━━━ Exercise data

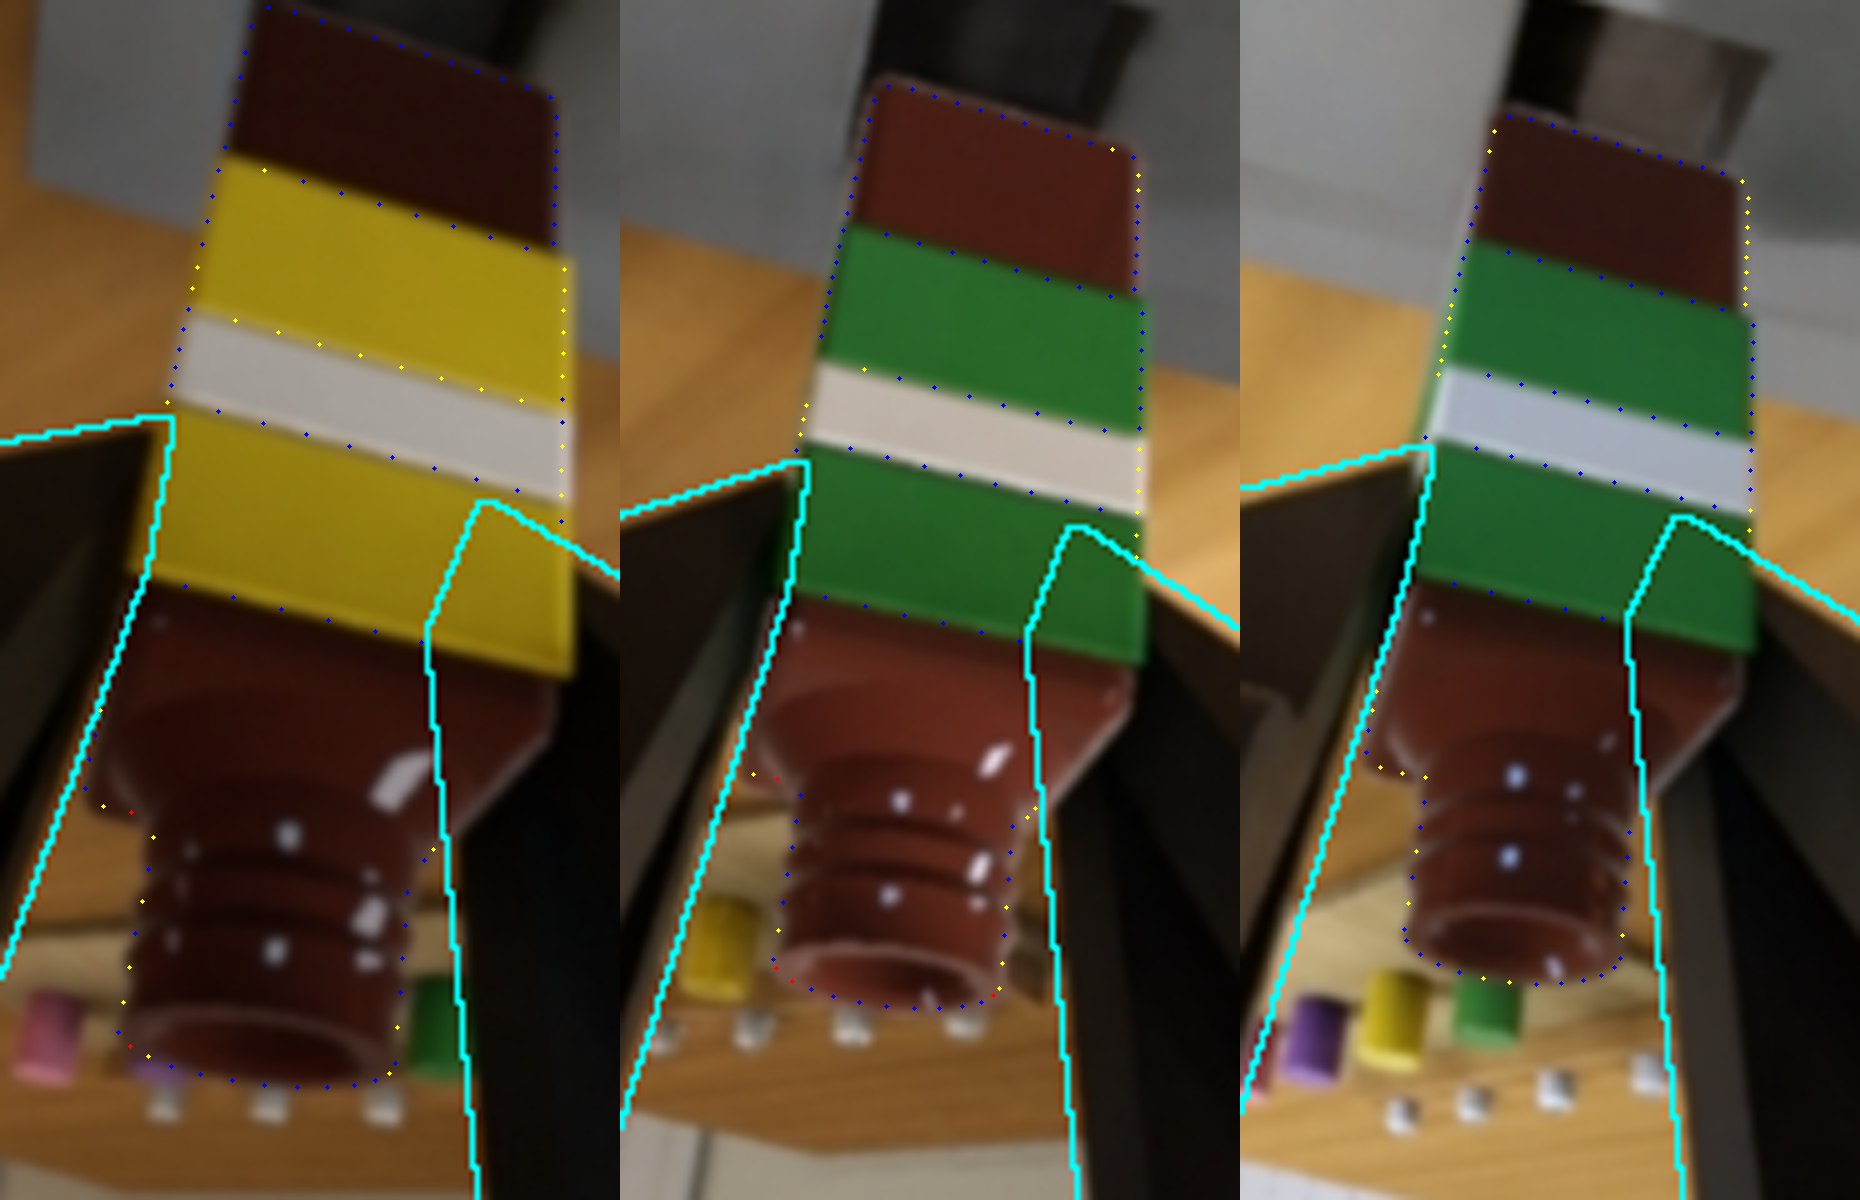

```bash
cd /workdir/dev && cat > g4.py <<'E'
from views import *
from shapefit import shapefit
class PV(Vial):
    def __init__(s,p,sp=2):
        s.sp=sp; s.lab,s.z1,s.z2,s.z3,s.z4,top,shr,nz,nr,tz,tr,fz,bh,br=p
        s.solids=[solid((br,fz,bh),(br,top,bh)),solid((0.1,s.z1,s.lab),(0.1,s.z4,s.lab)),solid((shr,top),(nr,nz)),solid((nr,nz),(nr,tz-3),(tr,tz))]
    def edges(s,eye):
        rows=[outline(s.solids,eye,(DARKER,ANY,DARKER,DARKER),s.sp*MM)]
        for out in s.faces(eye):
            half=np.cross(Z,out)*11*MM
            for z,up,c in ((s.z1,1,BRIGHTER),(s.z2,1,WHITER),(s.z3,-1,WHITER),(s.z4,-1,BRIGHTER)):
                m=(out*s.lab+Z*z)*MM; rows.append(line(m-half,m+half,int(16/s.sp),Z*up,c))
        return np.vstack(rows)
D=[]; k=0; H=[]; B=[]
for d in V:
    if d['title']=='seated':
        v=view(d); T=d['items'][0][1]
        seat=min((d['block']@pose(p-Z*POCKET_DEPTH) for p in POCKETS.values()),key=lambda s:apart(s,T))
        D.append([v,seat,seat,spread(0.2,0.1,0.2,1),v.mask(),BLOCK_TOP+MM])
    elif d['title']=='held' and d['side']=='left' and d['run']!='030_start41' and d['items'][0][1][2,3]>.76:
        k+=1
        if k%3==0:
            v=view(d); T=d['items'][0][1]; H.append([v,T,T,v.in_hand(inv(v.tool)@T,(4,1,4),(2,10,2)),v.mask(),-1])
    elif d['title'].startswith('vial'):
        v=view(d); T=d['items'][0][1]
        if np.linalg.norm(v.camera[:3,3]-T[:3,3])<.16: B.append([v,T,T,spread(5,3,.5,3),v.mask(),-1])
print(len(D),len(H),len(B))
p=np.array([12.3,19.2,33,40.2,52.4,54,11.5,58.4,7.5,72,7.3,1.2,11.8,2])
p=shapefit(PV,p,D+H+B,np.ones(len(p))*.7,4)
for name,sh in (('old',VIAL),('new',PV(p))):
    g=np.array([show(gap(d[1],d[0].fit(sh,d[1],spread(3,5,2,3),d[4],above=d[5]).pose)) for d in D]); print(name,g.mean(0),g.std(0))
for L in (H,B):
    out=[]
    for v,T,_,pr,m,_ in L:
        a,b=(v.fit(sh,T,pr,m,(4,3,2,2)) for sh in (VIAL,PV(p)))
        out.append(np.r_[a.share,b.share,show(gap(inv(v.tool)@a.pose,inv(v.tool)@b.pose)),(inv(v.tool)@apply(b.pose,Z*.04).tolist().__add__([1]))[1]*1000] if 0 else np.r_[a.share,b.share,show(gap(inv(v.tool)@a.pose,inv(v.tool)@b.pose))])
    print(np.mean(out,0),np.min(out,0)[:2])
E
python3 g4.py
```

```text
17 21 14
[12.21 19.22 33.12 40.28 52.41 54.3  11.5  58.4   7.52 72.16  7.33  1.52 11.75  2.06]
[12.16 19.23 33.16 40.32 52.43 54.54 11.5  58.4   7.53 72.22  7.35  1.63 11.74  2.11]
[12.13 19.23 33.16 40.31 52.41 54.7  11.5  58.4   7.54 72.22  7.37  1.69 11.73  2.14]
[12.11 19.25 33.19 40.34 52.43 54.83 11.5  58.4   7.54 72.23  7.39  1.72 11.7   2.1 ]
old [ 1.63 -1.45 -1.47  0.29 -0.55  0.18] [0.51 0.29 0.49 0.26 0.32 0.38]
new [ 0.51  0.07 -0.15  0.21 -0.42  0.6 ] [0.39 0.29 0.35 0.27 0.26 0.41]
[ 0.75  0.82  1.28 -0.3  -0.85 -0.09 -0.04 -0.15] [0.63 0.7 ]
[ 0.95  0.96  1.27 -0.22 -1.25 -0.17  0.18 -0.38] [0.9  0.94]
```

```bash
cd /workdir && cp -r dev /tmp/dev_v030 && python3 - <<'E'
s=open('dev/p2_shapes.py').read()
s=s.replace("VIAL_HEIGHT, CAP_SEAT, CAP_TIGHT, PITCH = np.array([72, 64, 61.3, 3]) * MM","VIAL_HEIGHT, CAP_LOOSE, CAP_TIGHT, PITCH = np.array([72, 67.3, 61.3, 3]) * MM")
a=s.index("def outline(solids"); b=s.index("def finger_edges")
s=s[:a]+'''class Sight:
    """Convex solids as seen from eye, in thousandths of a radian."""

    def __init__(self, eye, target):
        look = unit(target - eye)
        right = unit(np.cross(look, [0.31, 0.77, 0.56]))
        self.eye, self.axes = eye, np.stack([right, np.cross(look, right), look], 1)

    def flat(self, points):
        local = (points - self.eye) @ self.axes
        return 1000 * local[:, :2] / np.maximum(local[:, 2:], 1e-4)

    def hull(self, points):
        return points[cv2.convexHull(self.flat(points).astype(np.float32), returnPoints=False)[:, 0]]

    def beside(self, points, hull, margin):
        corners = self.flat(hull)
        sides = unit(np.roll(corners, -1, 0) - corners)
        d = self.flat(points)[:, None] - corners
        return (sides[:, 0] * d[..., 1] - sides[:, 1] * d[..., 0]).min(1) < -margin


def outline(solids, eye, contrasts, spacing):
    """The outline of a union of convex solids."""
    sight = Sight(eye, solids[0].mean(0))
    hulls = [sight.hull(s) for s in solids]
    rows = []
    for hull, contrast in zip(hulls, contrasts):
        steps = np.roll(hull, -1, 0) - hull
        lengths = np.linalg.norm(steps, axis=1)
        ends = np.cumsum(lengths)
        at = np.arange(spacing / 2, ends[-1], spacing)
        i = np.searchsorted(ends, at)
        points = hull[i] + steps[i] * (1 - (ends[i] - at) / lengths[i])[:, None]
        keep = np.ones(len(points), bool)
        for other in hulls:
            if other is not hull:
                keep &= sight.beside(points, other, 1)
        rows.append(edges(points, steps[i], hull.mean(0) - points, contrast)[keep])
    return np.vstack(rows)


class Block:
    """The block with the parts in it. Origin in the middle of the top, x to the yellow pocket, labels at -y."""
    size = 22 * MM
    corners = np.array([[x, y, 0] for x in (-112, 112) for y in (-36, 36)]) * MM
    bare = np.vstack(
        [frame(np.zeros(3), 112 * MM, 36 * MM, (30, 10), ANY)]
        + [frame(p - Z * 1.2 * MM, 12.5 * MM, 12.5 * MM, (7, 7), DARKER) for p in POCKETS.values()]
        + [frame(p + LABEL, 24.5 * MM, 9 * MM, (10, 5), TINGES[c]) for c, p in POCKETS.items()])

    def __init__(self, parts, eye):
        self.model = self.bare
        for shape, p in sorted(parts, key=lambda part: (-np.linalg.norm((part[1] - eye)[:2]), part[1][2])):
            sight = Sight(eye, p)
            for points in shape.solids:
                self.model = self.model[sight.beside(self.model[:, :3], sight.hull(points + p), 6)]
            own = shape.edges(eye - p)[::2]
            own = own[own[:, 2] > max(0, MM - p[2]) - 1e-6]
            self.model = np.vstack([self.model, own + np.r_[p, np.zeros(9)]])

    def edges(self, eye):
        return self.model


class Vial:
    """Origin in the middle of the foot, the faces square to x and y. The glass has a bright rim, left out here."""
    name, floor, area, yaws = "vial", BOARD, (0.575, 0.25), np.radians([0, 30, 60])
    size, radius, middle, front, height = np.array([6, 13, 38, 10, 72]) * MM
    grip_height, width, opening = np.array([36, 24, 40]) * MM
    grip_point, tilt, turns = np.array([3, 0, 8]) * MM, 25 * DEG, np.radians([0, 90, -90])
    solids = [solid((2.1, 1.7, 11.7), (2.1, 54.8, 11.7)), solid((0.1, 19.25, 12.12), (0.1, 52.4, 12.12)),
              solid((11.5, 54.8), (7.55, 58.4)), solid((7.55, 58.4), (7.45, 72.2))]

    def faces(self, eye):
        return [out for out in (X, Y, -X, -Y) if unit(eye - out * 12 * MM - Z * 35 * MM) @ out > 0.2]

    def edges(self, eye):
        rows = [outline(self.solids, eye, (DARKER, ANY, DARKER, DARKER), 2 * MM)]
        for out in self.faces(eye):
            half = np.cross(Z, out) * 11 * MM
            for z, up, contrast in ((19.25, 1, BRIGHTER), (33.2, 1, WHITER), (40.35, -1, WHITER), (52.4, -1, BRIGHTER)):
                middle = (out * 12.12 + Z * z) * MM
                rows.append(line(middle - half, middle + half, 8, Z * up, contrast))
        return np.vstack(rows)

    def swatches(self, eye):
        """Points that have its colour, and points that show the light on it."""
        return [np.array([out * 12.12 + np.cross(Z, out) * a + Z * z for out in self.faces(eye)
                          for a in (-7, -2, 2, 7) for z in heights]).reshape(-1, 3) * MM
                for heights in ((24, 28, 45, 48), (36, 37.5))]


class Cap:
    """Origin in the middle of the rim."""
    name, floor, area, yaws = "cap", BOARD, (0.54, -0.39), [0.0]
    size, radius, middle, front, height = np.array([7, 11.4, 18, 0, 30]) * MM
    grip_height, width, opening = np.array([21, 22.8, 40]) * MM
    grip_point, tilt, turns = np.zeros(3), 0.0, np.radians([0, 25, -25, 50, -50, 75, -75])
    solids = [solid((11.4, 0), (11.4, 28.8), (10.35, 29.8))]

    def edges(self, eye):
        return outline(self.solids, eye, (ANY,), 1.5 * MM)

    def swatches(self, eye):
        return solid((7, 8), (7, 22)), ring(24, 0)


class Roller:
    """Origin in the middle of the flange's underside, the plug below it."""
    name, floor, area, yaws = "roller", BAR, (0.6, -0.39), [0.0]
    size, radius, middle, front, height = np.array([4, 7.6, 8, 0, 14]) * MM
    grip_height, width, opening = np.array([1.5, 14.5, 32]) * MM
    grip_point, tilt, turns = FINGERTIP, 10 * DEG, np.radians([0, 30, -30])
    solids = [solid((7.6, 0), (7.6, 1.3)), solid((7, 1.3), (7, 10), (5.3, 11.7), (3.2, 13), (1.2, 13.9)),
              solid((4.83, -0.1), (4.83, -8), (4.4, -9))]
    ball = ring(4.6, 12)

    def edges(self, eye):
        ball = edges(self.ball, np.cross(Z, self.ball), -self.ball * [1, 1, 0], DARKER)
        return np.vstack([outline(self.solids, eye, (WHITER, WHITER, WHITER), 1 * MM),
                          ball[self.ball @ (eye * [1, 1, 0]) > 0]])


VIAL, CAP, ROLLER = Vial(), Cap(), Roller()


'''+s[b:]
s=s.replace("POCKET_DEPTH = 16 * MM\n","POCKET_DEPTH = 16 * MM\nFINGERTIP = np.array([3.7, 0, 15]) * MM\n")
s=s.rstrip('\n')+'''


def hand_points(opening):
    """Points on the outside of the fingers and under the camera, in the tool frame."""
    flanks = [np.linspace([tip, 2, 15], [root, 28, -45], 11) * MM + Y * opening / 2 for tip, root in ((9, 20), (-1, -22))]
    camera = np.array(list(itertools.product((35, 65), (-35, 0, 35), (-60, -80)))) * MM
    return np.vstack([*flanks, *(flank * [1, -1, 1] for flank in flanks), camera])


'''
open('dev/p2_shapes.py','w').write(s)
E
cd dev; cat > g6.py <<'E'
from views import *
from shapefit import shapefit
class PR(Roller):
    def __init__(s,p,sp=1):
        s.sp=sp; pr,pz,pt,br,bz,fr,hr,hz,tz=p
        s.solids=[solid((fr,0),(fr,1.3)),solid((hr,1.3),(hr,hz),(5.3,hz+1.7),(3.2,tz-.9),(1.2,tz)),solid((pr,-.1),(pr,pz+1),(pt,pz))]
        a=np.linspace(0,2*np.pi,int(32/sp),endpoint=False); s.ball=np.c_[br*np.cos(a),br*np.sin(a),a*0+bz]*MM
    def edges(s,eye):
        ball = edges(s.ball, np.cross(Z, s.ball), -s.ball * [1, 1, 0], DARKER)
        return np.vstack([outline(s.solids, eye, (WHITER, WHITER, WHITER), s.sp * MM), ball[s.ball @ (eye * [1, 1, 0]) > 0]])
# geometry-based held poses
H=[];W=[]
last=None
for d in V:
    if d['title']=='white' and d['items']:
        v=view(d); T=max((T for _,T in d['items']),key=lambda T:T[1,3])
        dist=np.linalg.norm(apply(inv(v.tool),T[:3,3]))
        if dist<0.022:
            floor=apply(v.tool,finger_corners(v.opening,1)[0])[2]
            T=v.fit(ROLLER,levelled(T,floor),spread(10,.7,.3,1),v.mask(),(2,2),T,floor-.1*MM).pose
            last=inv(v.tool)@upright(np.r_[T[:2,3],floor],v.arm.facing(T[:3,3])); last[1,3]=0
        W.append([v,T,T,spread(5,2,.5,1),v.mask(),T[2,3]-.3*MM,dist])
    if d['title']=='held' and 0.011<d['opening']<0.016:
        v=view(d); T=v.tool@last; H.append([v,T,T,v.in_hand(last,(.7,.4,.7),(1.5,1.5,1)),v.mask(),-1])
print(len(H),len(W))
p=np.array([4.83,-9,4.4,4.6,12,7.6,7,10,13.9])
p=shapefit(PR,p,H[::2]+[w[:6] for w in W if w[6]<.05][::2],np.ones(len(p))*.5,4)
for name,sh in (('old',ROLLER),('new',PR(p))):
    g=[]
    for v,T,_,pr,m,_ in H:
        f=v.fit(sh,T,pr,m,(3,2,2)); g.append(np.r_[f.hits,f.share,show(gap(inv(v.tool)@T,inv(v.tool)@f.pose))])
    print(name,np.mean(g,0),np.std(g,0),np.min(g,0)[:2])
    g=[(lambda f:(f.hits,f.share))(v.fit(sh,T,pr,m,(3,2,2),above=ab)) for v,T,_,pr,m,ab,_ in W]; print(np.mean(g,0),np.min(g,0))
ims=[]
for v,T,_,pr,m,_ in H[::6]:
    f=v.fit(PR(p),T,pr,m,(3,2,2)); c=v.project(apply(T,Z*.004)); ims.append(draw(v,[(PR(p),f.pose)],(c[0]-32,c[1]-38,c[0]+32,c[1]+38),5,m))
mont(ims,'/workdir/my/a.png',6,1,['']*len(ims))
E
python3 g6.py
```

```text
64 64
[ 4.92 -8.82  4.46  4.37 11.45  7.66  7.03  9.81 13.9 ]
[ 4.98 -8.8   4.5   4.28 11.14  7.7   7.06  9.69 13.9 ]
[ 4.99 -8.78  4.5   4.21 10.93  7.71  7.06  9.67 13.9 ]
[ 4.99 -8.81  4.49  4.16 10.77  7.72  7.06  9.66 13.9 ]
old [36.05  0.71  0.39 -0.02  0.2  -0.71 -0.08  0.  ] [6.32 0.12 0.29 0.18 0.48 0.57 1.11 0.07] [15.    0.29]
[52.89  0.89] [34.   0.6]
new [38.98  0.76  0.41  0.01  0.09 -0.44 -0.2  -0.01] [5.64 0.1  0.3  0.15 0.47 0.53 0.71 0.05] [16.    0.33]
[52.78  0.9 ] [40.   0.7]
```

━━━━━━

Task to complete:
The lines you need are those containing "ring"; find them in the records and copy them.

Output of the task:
        return solid((7, 8), (7, 22)), ring(24, 0)
    ball = ring(4.6, 12)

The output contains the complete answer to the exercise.